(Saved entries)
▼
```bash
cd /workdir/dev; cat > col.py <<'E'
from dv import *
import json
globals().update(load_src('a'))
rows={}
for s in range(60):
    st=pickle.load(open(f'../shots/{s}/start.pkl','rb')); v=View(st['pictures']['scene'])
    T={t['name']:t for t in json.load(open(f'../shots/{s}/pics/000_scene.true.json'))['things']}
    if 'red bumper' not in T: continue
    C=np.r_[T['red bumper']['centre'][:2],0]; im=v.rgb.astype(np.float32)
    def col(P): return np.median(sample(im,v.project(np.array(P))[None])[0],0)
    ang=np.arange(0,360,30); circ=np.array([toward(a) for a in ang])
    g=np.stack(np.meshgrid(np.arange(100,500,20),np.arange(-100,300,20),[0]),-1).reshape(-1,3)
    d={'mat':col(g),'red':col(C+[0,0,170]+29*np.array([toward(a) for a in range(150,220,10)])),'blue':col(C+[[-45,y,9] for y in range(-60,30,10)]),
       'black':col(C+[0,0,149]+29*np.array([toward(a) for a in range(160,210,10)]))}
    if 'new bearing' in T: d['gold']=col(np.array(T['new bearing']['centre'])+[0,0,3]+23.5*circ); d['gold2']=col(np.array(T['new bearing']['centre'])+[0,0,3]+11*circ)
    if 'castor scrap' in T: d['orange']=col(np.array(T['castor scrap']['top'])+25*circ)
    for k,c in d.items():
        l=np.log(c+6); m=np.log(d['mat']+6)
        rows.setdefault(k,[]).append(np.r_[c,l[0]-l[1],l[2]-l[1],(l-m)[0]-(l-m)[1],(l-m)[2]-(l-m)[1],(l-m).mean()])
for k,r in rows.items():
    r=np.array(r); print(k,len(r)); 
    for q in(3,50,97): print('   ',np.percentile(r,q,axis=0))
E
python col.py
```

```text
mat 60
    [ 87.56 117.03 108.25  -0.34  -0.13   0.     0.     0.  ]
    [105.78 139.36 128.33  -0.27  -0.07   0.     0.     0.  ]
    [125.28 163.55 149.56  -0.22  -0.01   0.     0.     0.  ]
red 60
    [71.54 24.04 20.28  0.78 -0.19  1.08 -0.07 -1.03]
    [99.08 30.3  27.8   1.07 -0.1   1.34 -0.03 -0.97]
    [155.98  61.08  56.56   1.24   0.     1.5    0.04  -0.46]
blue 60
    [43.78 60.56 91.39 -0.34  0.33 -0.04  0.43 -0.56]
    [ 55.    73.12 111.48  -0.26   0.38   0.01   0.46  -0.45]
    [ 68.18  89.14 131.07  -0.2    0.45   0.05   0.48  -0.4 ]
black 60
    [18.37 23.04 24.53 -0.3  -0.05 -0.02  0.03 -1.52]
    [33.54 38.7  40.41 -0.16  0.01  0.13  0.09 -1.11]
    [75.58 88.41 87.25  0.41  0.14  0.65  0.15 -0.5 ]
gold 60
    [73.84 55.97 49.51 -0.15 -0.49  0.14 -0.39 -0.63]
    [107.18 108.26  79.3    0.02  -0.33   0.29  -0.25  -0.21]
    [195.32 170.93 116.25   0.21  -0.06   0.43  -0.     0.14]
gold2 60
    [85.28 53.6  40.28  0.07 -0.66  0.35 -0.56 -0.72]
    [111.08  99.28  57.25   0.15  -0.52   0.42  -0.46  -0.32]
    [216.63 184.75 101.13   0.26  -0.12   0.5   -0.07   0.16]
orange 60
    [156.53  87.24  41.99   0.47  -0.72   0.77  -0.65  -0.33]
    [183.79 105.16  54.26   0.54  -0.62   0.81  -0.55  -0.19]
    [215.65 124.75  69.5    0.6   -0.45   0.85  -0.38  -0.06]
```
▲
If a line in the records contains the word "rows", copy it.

rows={}
        rows.setdefault(k,[]).append(np.r_[c,l[0]-l[1],l[2]-l[1],(l-m)[0]-(l-m)[1],(l-m)[2]-(l-m)[1],(l-m).mean()])
for k,r in rows.items():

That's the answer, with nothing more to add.